The Missing Insights and AI-powered Analytics Layer of the Modern Data Analytics Stack

AI-powered Analytics Layer of the Modern Data Analytics Stack

“BI is changing” is yesterday’s news. “How is BI changing?” is the pressing question

Let’s assume you agree with the following: The Business Intelligence (BI) experience can, and should, be better. As the the needs of data analysts are changing, so too are the new digital technologies businesses are adopting, and the velocity and pressure that puts on organizations who strive to become “data driven” continue to mount. Legacy operational data systems are not being retired; rather, new ones are being added to support digital business models. Technologies and vendor options in the BI and AI space are growing more varied and nuanced.

With more decisions needed to be made in less time, analysts question where they should spend their time:

  • Learn new tools to fill current tool gaps?
  • Upskill data literacy as the prevalence of AI rises?
  • Focus on business problems?

Analytics and AI initiatives are a team sport in any organization. Team organization, technologies used, and data flows determine how well companies achieve their goals. The more fragmented the skills, data, and tech landscape, the more time, money, and resources the “initiatives” take. The roles with the most hard technical skills (around data specifically) are in data engineering and data science teams. The largest populations of knowledge workers in companies — the data analysts and business users — have so far struggled with a highly fragmented analysis experience and have had a hard time collaborating within their own team and other stakeholders in the analytics and AI ecosystem.

Technology that Augments the Experience is Emerging

Augmented Analytics — the new BI that blends traditional BI with AI and Automation — aims at using these methods to alleviate the technical skill gaps in the analyst populations and help them spend the bulk of their time on solving problems based on intelligence from the data. By all means, analysts in organizations need to up their game in terms of data literacy, which is indeed an interesting organizational opportunity across most companies. However, today we will address what organizations can do from a technology perspective to augment their analysts and offer scalable, impactful decision intelligence to their users.

Technologies that use AI to lower analyst barriers to entry in using AI for decisions are emerging as the new wave of innovation. Analysts are empowered by the following:

  • Natural Language Processing to make data exploration easier through a Google-like Search interaction
  • AI and Automation for producing Intelligence and Insights narratives that would otherwise take massive amounts of manual work
  • Efficiently collaborate with other stakeholders in the process like other data producers (data engineers and data scientists) or intelligence consumers (business users/leaders)

In essence, analysts can control a lot more of the data value chain and increase their impact on organizations.
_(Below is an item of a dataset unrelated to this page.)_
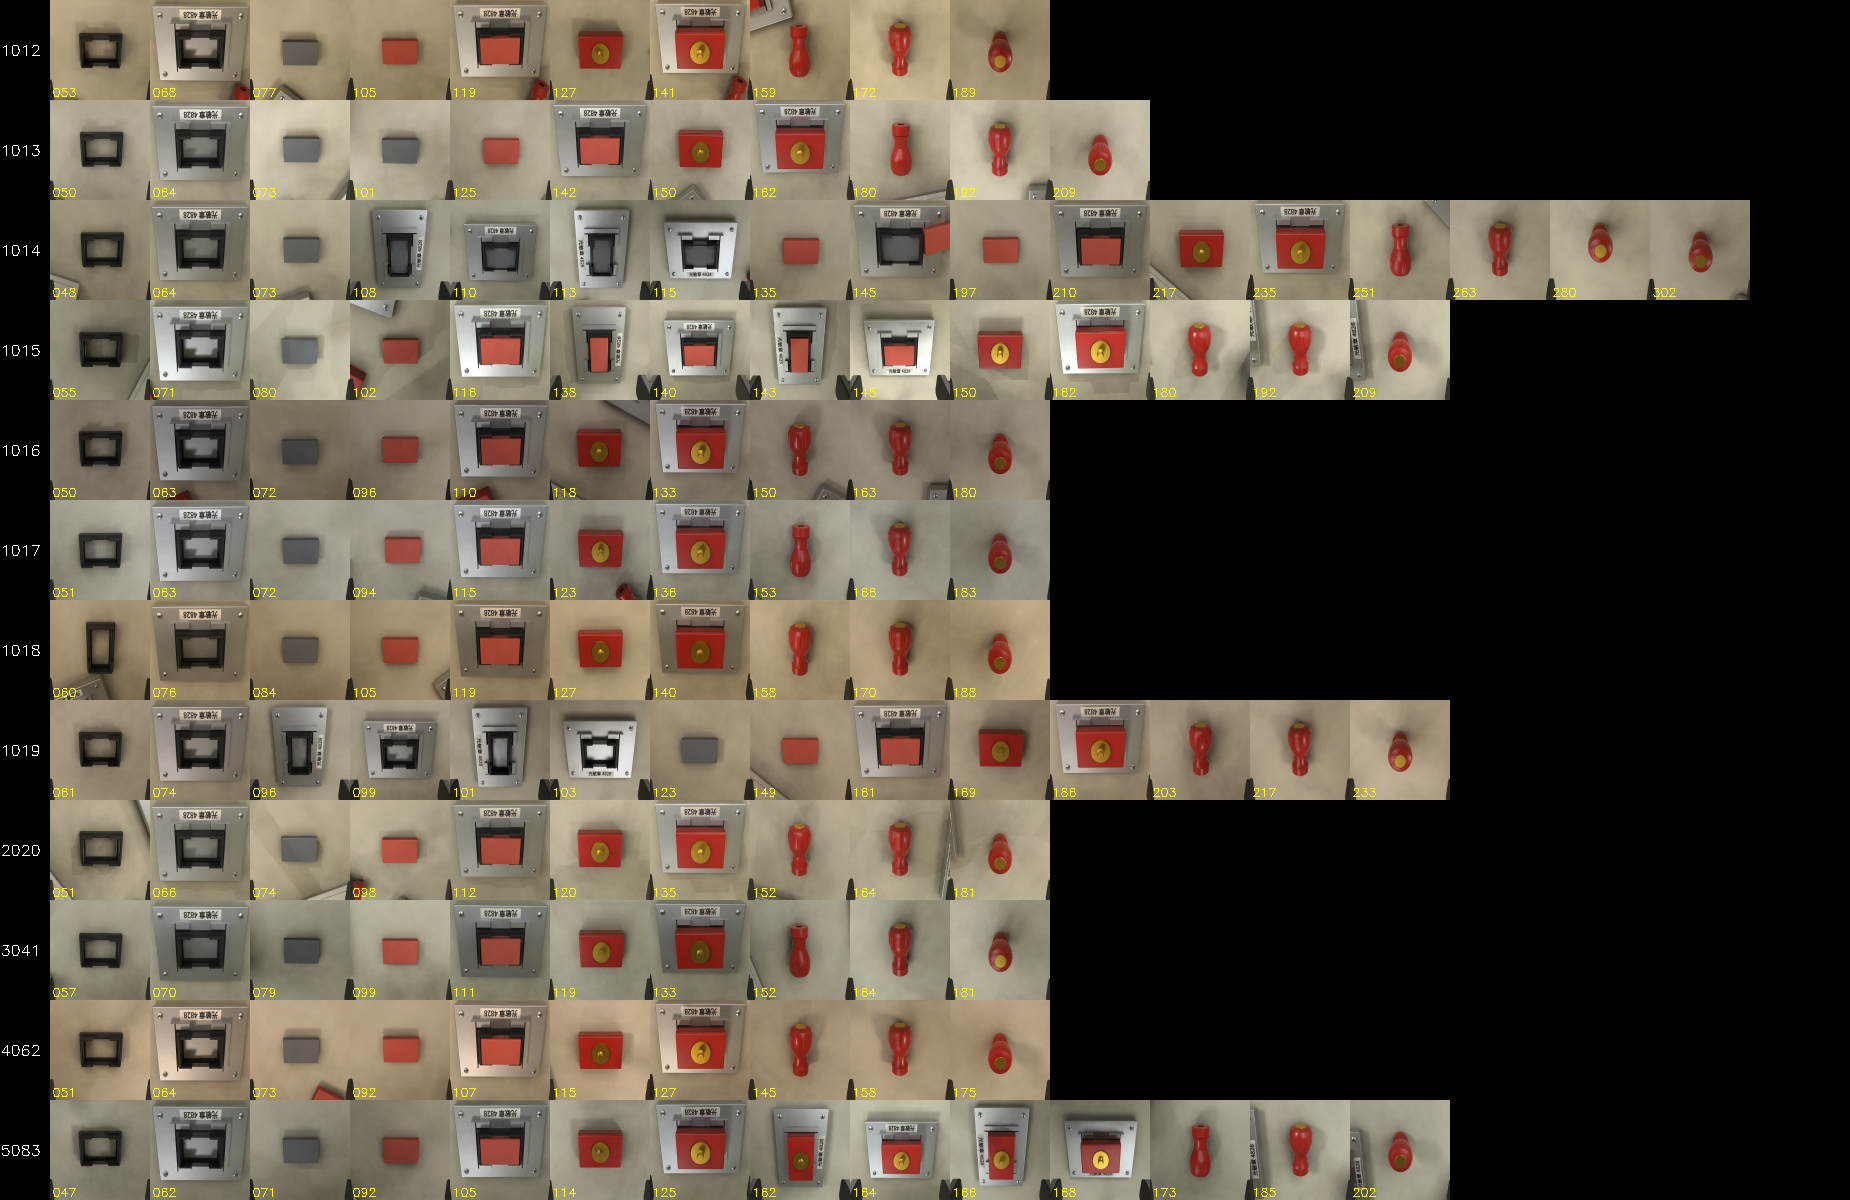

For a deeper dive in what the Augmented Analytics Experience can be, check out a previous posting on Making BI more Human with AI.
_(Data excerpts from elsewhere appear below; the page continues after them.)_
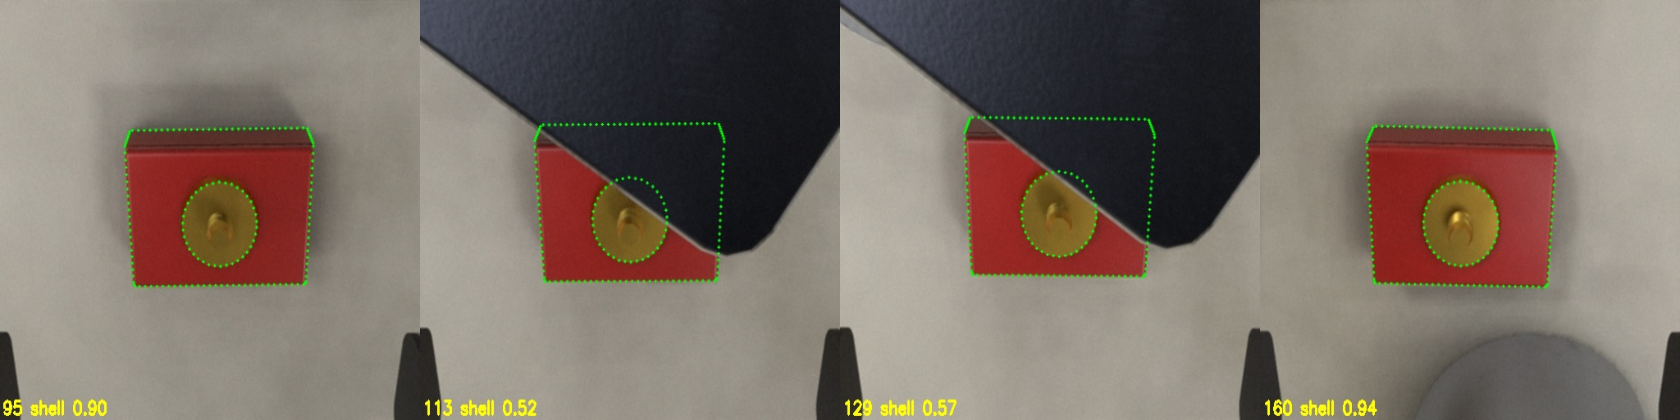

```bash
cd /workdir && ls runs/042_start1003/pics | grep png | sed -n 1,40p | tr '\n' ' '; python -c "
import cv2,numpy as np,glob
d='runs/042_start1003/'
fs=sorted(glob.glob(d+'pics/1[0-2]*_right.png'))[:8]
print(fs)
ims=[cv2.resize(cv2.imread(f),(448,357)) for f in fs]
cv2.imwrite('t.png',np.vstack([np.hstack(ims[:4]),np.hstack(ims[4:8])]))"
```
The Paradigm Shift Occurring in the Data Analytics Stack

I’ve heretofore outlined how the data consumption/BI experience is evolving, but one of the areas of innovation happening beneath the surface is the way the technology stack is coming together to make the experience possible, driven by efficiencies in data storage, movement, and computation, to meet the needs of a larger and more heterogeneous set of analytic problems in the enterprise. The design for these systems is starting to consider multiple elements and layers. The remainder of the write-up will focus on the technical challenges and opportunities of the Data Analytics Stack.

Current Analytics Stack challenges:

The way the current analytics stack is set up makes it nearly impossible to pivot towards the experience described above. Current shortcomings are due to the fact it was built reactively over time in a bottoms-ups approach without considering an end goal of providing more intelligence at the decision points in the organization. The following are the challenges introduced by this approach and also the opportunity areas that should be addressed.
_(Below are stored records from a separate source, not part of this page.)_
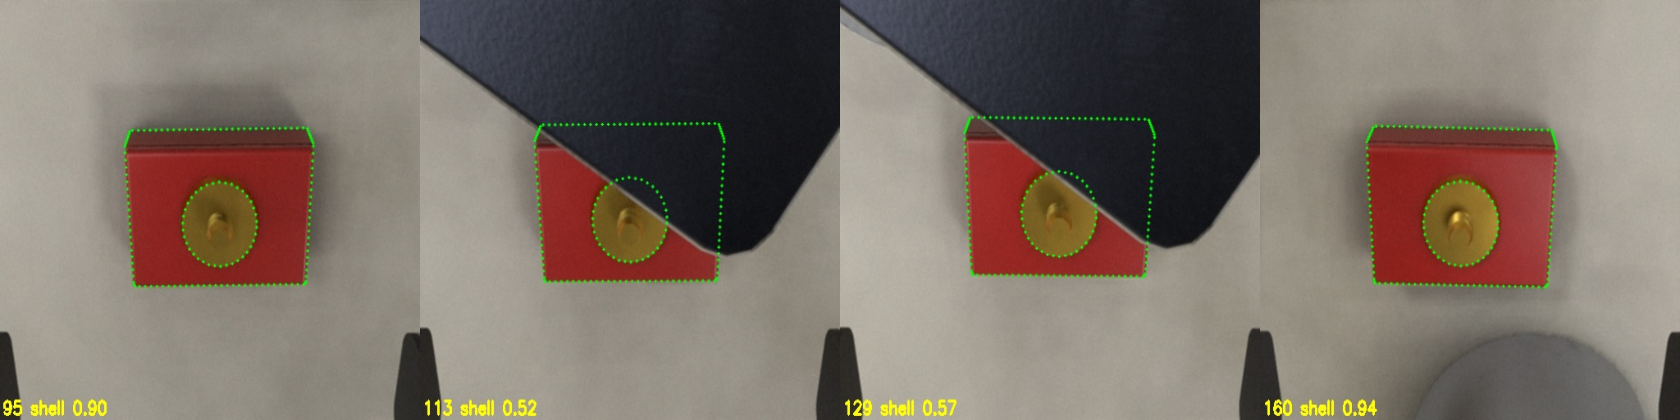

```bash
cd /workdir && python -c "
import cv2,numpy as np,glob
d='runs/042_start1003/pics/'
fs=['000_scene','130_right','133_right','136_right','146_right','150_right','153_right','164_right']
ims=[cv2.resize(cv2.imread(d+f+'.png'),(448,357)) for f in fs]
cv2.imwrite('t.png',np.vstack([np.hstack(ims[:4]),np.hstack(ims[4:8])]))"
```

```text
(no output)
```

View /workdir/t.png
  • Data Processes Fragmentation: While data fragmentation in itself is not a major challenge and/or the natural-state for most companies, the process silos around data are raising barriers to updating and syncing data and ultimately hindering intelligence.
  • Computational paradigms of Data Querying vs. Machine Learning are used separately within different parts of the stack and create a need for large integration efforts between reactive reporting and proactive predictive intelligence.
  • Tools Fragmentation: Tools used for bespoke individual stakeholder functions are not optimized for collaboration
  • Missing Insights Layer: As an augmentation to the BI experience, the Insights components provide a self-service way for analysts to drive their own AI-powered Insights from data beyond reports.
  • Cost and Time-intensive processes for data movement, replication, compute, and integration.

If we are to look at this layout from a logical representation, the challenges listed become bottlenecks affecting the entire data-to-insights flow. Status quo worked for some time, but now that companies must scale, the drag brought by the data flows is hampering the ability to do so quickly. Outdated data warehouses that cannot react to new data modeling needs; Extract>Transform>Load (ETL) processes are being still used in most areas; blended and ungoverned low code (UIs) and heavy code (SQL and Python) data handling processes are slowing down the path to actionable insights.

The status quo

 

In order to provide the Augmented Analytics experience, technology vendors and IT organizations are starting to rethink 1) the way they plan the data flows, 2) the computational engines needed for Augmented Analytics as well as 3) the applications and UX available to end users.

The end goal of investment in the Modern Data Analytics Stack needs to be rooted in the business outcomes: use data for better decisions across the organization. The true payoff in the data analytics stack occurs in the user experience where insights and decisions need to occur: business application layers.

Goals of the Modern Data Analytics Stack:

  • Minimize data handoffs and replication between platforms
  • Accommodate multiple scalable computational paradigms (Mixed-Workloads or Multimodal) to meet the needs of querying and machine learning as part of the same data-to-intelligence workflow
  • Focus on Applications Integration: Applications that augment non-coders through automation of insights generation and increase collaboration with coders.
  • Cost efficiencies: Simplify and organize the technology stack and data movement to optimize resource consumption of the system, without sacrificing user experience.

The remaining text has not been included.